Le Dr Abdourahmane Diallo, directeur général du Partenariat RBM pour en finir avec le paludisme, a indiqué : « À mesure que le COVID-19 se propage dans le monde entier, nous devons veiller à ce que les efforts déployés pour contenir le virus ne compromettent pas l'accès à des services vitaux de prévention, de diagnostic et de traitement du paludisme. En 2018, les investissements dans la lutte contre le paludisme ont permis de sauver près de 600 000 vies et d’éviter près de 100 millions de nouvelles infections par rapport aux niveaux de l'année 2000. Si on arrête ces financements et des interventions vitales qui pourraient être menées avec les précautions nécessaires, cette année pourrait voir une augmentation exponentielle du nombre de décès dus au paludisme. Face au COVID-19, les pays doivent agir dès maintenant pour sauver des vies, protéger les progrès durement acquis et renforcer les systèmes de santé, qui constituent notre première ligne de défense contre les menaces existantes et émergentes pour la santé publique. »

Le diagnostic et le traitement précoces du paludisme au niveau communautaire sont essentiels pour éviter une aggravation des cas, qui pourrait souvent mener à une hospitalisation et même au décès des patients. En 2018, les enfants de moins de cinq ans représentaient près des deux tiers des décès dus au paludisme dans le monde et une femme enceinte sur trois en Afrique subsaharienne était infectée par le paludisme.
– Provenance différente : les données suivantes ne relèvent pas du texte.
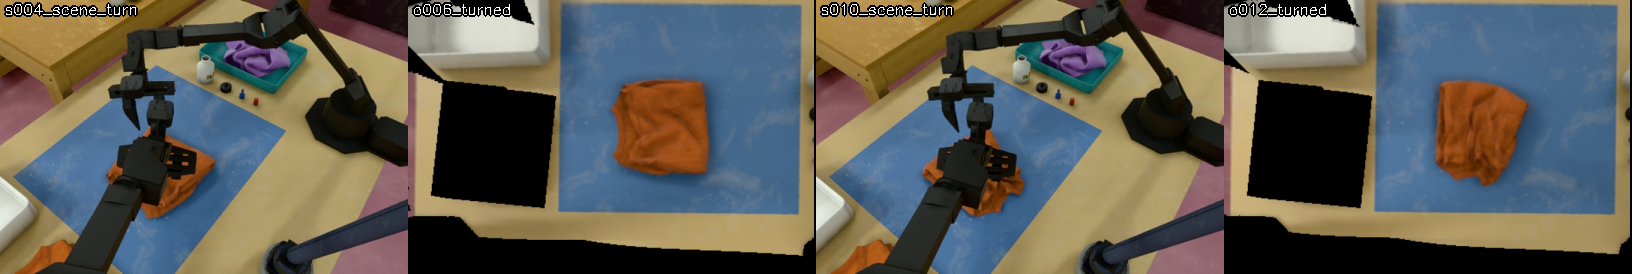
Les investissements mondiaux dans la lutte contre le paludisme ont contribué à sauver 7 millions de vies et à éviter plus d'un milliard de cas de paludisme depuis 2000 – des progrès qui sont actuellement menacés par le COVID-19. Ces investissements ont également contribué à renforcer les capacités des pays touchés par le paludisme en matière de soins de santé, leur permettant ainsi de lutter contre le paludisme et d'autres maladies et contre les nouvelles menaces comme le COVID-19, à travers les mesures suivantes :

formation de dizaines de milliers de travailleurs de la santé à la réalisation d'un diagnostic et d'un traitement précoces et à la prise en charge communautaire intégrée des personnes atteintes de paludisme/fièvres ;
amélioration de l'accès aux traitements vitaux, aux diagnostics rapides et aux interventions de prévention ;
mise en place des systèmes de données pour améliorer la surveillance en temps réel des maladies infectieuses ;
amélioration des chaînes d'approvisionnement et de la disponibilité de médicaments et d'équipements médicaux efficaces ;renforcement des capacités des laboratoires nationaux.